Jeff Bezos, president and CEO of Amazon and owner of The Washington Post, speaks at the Economic Club of Washington DC's Milestone Celebration Dinner in Washington, US, on September 13 2018. Picture: REUTERS/JOSHUA ROBERTS
Jeff Bezos, president and CEO of Amazon and owner of The Washington Post, speaks at the Economic Club of Washington DC's Milestone Celebration Dinner in Washington, US, on September 13 2018. Picture: REUTERS/JOSHUA ROBERTS

Washington — Amazon founder and CEO Jeff Bezos said on Thursday that he was not worried about the potential for antitrust scrutiny of the company as it becomes an important economic force.

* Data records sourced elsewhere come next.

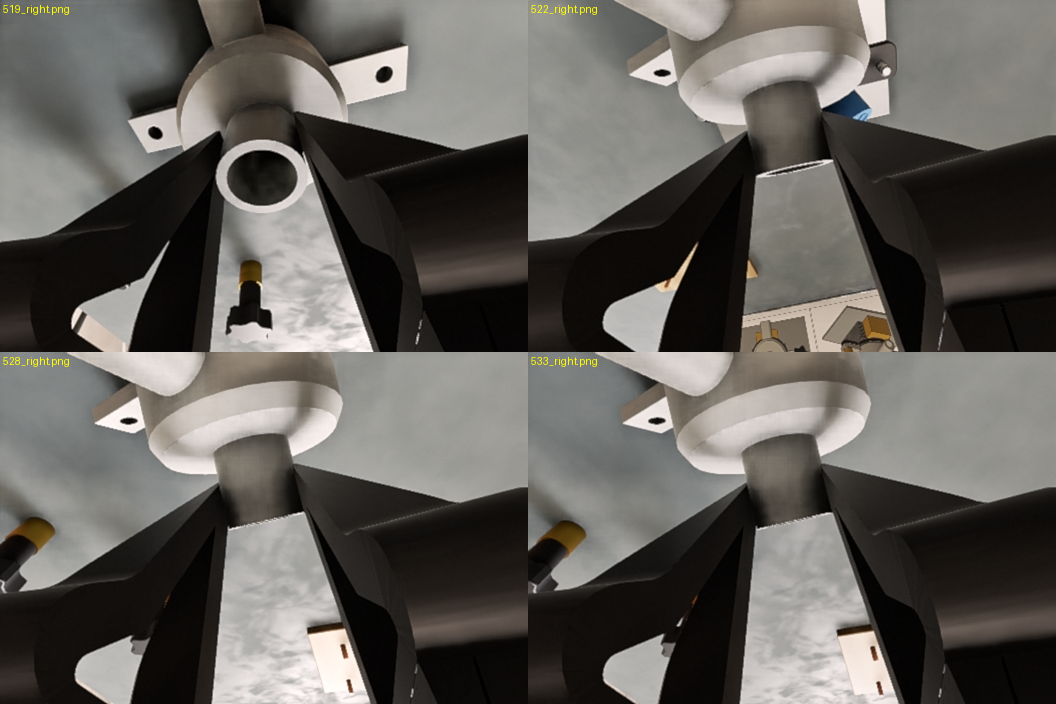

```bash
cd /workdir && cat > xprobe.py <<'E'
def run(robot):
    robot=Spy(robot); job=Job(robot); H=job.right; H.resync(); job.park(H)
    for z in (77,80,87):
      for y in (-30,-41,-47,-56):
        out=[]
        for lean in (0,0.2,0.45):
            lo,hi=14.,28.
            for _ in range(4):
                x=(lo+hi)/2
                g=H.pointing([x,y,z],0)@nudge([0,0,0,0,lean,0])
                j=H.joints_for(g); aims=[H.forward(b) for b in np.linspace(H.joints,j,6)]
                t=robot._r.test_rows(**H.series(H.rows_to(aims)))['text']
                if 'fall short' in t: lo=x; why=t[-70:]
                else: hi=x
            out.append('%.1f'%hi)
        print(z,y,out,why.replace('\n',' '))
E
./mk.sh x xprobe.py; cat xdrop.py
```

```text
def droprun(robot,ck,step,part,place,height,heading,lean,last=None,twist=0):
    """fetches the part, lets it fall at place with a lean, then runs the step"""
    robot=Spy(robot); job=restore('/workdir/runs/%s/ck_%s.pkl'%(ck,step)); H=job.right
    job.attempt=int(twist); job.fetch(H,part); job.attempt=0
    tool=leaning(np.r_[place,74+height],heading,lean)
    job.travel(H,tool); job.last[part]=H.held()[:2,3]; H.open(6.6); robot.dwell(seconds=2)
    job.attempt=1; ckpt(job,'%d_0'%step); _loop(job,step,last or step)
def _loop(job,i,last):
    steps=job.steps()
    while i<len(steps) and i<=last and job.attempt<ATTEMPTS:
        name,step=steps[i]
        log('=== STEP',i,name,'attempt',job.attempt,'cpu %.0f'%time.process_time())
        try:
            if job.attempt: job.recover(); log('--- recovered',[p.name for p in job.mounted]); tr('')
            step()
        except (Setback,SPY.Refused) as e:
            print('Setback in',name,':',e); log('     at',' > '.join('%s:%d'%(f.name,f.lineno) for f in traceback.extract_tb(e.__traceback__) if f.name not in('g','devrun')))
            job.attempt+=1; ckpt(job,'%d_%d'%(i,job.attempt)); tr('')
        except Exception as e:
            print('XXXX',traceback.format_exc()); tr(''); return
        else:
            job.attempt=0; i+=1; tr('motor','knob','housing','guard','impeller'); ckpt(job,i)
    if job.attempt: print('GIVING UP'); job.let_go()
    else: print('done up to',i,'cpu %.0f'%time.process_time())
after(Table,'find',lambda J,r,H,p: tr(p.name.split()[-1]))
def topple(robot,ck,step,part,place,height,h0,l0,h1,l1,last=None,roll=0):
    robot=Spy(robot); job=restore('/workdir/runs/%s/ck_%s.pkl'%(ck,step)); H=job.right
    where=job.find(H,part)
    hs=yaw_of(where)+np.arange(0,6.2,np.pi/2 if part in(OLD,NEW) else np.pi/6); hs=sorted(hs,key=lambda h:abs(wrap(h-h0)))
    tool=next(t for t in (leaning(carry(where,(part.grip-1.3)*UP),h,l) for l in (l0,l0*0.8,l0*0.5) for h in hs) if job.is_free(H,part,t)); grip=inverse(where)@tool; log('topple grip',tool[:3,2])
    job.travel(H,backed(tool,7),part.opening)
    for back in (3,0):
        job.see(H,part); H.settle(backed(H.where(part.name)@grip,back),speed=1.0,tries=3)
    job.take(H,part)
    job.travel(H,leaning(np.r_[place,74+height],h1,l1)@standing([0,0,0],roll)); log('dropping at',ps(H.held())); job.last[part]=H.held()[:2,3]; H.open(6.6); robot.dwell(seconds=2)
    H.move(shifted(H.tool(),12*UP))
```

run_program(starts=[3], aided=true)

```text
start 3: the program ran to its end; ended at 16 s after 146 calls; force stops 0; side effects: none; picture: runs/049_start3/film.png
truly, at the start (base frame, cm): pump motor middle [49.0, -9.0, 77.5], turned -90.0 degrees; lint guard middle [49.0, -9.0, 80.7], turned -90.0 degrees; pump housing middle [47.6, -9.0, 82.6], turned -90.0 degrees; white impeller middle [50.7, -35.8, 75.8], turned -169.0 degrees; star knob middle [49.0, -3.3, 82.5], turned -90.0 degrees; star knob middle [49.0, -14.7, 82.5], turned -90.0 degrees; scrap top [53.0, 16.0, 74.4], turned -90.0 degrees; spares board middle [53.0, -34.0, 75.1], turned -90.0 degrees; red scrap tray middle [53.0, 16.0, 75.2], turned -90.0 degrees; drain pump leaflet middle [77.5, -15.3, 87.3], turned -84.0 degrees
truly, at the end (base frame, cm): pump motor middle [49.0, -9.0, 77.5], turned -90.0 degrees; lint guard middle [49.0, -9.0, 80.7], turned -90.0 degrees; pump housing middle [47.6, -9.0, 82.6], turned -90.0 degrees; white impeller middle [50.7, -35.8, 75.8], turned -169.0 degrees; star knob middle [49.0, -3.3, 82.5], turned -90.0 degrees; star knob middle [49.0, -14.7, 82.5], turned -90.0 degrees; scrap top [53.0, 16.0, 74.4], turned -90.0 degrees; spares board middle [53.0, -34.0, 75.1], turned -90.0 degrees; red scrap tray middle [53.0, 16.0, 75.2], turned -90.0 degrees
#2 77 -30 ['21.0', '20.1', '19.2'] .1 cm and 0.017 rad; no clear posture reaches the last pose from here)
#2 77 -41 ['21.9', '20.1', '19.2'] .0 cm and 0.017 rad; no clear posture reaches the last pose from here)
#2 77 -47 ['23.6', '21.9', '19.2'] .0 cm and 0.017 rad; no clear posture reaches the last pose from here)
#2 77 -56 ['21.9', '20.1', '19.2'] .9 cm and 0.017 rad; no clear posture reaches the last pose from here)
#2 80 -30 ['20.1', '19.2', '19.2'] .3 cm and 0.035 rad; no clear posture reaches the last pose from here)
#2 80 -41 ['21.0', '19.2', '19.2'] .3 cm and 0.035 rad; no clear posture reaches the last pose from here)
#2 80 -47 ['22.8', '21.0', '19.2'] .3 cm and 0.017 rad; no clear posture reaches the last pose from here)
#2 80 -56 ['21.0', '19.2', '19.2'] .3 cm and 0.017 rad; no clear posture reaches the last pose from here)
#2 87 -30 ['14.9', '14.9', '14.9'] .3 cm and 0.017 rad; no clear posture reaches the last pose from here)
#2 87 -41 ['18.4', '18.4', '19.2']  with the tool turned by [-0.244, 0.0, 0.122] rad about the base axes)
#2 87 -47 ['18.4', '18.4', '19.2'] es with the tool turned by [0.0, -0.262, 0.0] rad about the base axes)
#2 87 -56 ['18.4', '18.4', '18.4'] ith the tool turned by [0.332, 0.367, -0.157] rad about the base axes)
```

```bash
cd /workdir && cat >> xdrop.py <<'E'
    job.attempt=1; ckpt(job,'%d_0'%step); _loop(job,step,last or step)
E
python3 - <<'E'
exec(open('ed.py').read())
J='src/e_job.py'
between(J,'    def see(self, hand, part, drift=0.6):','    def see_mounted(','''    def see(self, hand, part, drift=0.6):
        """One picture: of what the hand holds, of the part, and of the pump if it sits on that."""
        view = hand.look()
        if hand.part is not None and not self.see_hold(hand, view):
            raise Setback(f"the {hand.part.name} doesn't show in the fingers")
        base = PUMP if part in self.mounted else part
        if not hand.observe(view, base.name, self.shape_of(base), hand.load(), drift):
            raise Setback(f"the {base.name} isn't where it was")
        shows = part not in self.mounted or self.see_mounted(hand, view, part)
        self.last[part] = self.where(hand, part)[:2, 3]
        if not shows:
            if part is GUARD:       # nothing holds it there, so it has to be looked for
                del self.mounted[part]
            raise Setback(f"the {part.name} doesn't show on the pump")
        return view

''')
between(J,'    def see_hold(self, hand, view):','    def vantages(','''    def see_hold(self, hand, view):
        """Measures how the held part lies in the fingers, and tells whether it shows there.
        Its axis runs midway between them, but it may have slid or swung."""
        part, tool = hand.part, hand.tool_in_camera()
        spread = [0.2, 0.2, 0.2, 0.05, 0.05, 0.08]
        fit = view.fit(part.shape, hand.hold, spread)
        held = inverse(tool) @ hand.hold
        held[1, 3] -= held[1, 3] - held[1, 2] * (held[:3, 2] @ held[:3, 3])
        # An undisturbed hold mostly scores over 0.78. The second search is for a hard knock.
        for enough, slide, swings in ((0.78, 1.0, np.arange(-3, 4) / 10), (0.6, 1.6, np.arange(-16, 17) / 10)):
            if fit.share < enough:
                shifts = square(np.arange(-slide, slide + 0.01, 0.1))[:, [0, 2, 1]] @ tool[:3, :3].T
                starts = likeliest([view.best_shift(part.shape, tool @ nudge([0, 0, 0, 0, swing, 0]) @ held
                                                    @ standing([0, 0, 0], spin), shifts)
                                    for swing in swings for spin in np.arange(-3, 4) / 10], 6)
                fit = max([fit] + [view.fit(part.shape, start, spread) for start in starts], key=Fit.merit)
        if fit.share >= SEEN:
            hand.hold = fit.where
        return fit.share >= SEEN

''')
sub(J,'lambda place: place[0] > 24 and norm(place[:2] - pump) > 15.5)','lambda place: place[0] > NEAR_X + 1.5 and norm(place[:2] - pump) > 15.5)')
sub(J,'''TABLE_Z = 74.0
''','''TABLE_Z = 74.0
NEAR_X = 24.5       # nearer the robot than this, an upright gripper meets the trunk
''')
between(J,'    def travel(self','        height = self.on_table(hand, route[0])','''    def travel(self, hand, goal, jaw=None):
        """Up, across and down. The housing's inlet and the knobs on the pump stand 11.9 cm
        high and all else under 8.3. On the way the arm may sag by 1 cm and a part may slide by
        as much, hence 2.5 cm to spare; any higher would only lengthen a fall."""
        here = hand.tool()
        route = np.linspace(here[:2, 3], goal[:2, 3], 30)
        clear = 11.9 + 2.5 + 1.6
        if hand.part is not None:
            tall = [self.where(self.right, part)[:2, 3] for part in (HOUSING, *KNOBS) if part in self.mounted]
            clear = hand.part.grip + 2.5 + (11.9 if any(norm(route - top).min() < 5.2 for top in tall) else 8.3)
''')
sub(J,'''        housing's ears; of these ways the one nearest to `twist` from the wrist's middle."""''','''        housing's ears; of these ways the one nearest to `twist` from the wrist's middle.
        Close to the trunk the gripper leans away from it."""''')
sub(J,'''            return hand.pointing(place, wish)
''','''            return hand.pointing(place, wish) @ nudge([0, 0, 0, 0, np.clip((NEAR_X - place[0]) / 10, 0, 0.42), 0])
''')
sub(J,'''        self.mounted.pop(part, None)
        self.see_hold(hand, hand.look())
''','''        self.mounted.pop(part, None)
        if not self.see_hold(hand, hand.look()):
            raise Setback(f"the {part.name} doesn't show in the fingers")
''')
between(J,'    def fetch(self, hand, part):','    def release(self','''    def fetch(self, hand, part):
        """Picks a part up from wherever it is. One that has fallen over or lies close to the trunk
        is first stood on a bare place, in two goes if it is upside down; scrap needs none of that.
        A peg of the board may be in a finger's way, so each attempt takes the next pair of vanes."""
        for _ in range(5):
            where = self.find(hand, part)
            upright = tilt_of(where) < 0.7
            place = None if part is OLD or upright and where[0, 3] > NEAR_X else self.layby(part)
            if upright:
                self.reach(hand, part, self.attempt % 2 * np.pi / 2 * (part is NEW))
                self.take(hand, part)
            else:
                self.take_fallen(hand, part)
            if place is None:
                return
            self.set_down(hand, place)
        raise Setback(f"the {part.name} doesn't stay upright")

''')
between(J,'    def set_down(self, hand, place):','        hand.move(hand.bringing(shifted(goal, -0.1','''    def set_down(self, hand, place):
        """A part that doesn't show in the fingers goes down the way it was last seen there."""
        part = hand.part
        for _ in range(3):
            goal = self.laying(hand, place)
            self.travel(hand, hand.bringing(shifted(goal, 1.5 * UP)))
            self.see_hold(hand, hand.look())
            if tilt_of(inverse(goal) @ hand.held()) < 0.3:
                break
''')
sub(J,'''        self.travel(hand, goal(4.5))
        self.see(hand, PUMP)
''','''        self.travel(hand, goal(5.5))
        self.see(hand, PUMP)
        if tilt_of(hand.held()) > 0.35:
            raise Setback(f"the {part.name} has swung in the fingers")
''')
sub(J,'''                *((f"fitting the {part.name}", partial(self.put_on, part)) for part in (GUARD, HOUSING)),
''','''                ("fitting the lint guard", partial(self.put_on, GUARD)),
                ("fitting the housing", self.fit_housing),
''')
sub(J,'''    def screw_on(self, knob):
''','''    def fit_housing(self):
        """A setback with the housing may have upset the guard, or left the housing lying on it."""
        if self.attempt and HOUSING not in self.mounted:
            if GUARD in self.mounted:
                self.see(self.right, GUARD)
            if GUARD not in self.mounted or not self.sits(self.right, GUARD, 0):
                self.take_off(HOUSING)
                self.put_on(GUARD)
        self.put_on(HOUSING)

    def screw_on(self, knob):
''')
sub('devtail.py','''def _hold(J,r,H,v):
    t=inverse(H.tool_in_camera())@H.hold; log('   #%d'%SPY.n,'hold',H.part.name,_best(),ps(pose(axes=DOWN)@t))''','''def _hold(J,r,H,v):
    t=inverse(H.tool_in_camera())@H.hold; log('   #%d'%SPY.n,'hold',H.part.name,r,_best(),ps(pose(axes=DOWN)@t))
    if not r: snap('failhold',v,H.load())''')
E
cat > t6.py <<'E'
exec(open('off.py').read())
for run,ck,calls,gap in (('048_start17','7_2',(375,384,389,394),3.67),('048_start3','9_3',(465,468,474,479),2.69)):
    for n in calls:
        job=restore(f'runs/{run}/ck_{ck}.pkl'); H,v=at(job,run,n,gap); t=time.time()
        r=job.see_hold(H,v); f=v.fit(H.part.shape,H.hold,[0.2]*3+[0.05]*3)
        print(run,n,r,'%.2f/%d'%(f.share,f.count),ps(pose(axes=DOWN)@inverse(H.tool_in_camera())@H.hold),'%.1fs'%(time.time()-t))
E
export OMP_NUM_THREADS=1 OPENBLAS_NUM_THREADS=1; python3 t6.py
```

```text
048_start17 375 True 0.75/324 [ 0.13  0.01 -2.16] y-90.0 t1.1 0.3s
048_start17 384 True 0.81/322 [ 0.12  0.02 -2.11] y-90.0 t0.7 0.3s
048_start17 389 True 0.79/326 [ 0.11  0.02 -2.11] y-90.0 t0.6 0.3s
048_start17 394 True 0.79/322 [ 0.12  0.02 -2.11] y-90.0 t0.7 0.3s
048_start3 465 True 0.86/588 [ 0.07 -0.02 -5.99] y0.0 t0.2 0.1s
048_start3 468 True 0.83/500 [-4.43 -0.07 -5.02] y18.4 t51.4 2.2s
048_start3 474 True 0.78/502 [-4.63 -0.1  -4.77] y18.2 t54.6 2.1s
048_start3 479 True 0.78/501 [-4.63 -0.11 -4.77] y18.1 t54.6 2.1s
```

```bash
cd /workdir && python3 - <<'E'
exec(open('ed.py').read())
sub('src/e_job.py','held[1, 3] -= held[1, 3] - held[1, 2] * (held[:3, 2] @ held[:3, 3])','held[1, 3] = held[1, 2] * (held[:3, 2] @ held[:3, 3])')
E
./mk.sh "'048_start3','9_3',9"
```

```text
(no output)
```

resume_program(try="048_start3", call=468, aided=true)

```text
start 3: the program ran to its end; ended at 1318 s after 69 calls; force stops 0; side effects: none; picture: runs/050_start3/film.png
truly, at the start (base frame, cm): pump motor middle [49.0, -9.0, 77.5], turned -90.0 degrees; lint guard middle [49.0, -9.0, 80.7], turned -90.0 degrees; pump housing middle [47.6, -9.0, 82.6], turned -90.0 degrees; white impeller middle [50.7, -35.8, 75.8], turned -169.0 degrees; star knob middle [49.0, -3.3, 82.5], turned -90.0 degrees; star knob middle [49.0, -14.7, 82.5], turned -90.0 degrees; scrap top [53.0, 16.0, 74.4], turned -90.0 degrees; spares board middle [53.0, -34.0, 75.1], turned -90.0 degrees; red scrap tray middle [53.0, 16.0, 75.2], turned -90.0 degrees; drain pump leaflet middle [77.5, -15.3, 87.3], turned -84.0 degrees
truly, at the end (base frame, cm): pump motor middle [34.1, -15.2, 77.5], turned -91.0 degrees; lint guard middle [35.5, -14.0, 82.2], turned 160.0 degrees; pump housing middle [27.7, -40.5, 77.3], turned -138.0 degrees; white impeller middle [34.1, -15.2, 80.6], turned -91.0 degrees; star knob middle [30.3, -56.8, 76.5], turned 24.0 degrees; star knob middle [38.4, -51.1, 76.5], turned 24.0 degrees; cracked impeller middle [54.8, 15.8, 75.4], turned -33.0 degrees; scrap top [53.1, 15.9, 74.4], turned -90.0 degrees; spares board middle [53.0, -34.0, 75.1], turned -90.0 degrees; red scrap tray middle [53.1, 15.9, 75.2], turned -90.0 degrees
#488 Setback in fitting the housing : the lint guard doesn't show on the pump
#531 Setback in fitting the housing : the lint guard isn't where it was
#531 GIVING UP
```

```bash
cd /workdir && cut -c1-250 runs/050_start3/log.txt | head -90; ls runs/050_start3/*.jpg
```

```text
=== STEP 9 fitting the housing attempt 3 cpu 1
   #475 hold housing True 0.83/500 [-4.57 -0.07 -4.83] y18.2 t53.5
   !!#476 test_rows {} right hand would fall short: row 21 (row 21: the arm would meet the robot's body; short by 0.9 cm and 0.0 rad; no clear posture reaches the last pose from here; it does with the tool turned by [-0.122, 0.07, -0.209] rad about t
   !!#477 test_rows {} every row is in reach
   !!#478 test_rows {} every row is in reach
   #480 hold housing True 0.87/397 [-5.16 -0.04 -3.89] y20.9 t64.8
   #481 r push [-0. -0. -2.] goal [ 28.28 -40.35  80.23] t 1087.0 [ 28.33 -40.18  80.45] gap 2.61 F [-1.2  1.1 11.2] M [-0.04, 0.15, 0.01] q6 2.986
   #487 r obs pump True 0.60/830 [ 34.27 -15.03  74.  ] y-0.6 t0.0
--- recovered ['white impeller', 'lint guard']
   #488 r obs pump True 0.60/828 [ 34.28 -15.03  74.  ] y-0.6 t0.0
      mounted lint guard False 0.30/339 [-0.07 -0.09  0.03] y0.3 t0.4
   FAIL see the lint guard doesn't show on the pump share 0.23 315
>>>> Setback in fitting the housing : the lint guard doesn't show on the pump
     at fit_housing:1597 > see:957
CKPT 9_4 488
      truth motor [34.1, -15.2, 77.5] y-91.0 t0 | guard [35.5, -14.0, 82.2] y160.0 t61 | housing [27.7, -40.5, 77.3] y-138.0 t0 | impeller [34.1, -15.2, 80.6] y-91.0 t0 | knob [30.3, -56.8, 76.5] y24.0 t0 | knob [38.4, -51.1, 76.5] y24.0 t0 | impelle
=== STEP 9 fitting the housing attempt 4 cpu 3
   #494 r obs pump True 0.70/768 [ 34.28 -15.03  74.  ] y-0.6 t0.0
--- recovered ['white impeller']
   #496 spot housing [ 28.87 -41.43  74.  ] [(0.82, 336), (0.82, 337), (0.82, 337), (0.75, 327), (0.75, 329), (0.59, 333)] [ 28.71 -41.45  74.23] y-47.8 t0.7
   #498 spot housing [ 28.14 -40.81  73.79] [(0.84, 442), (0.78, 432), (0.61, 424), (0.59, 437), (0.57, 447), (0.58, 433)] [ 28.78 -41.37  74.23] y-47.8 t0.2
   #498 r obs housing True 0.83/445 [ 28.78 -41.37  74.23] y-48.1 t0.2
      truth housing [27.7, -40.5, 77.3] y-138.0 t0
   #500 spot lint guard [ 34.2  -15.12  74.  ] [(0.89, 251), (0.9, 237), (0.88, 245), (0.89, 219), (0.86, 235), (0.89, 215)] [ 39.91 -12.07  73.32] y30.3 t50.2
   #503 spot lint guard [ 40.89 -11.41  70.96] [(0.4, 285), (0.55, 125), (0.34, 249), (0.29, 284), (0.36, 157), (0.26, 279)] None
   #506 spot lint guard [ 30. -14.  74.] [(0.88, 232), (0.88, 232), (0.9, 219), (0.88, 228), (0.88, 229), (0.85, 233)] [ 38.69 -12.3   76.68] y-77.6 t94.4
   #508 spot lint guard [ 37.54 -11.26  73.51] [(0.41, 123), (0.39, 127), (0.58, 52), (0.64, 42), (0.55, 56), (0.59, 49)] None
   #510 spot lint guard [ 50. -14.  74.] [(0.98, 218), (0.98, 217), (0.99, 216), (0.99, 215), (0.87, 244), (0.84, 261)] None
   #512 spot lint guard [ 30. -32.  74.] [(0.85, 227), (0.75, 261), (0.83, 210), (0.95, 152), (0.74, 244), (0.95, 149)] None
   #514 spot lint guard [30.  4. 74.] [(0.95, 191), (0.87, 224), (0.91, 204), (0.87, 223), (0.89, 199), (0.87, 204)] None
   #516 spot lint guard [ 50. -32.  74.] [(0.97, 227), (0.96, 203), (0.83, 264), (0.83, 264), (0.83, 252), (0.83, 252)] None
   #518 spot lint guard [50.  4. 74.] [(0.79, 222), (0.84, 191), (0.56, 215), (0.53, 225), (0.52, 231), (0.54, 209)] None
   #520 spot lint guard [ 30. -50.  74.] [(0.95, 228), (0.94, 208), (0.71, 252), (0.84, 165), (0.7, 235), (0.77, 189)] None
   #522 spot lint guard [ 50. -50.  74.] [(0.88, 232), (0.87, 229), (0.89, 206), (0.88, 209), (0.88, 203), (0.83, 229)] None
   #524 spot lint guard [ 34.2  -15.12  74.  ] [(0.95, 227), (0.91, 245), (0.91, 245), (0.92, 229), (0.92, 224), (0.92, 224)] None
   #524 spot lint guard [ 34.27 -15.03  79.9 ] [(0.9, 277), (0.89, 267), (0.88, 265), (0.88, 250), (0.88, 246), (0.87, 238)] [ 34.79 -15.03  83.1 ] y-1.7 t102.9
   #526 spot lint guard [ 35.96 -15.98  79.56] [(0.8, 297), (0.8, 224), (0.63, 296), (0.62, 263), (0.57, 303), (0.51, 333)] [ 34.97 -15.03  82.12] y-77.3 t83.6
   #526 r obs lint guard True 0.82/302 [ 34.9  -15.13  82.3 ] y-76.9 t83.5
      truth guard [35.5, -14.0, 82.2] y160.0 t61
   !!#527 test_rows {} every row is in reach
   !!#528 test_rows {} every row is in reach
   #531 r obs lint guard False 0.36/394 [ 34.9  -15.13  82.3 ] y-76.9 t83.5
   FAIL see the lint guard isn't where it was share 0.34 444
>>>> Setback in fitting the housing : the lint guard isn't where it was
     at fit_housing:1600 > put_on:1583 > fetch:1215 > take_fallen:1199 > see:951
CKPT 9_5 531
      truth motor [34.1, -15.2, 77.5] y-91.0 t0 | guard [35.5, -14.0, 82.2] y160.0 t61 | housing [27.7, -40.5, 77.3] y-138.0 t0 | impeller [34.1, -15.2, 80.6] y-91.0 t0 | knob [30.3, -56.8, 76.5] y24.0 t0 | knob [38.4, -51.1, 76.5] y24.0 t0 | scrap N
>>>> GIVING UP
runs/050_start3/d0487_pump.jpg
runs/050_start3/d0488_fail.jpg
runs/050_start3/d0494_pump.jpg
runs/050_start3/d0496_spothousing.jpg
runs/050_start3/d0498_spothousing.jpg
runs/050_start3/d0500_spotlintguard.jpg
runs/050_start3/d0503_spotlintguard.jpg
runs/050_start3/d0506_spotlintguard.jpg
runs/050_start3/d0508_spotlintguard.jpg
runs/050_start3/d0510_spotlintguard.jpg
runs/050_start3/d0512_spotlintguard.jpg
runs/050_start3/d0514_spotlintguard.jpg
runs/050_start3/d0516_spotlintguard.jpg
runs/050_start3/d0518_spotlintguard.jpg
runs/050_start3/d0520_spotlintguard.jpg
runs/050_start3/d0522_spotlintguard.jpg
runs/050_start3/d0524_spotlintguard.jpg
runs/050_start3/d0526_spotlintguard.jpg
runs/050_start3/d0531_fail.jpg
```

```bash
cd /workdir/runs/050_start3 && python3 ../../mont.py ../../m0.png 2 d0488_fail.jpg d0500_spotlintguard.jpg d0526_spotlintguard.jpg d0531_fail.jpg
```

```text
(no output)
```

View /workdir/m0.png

Speaking at a Washington business gathering, Bezos said it was normal to draw scrutiny but he did not anticipate any actions that would prevent the internet giant from innovating and growing.

"We are so inventive that whatever regulations are promulgated, [they] will not stop us from serving customers. Customers are still going to want low prices. They’re still going to want fast delivery. They’re still going to want a big selection," Bezos said in a Q&A session at a dinner hosted by the Economic Club of Washington.

He said it was unsurprising and even normal to face questions when a company such as Amazon becomes so big. "All big institutions of any kind are going to be and should be examined, scrutinised and inspected. We want to live in a society where people are worried about big institutions. That’s OK."

But Bezos said he did not see Amazon — which briefly hit $1-trillion in market value — as a monopoly, arguing that online sales still represent a small fraction of overall retail. "About 85% of sales are still in the physical world. So that’s where we face competition."

His comments come as US regulators open hearings on whether to revamp anti-trust enforcement to consider the dominance of digital giants such as Google, Facebook and Amazon.

Trump and low-lifes

At the same dinner, Bezos, who owns the Washington Post, warned that US President Donald Trump’s attacks on the media are dangerous for the country and that his attacks risk eroding protections and social norms important for democracy.

"It’s dangerous to demonise the media," Bezos said. "It’s dangerous to call the media low-lifes. It’s dangerous to say they are the enemy of the people." He added that "we live in a society where it’s not just the laws of the land that protect us ... it’s also the social norms that protect us. It works because we believe the words on that piece of paper."

Bezos said Trump and other public figures should expect public and media scrutiny, which he called "healthy". The comments appeared to be the first direct, public rebuke of Trump by Bezos, a frequent target of attacks by the president.

"I do defend the Washinton Post," he said. "I don’t feel the need to defend Amazon." But he paraphrased Washington Post editor Martin Baron as saying that "the administration may be at war with us, but we are not at war with the administration".

Despite his concerns with Trump, Bezos said that he was not overly concerned about the future of the news media. "We are so robust in [the US]. The media is going to be fine."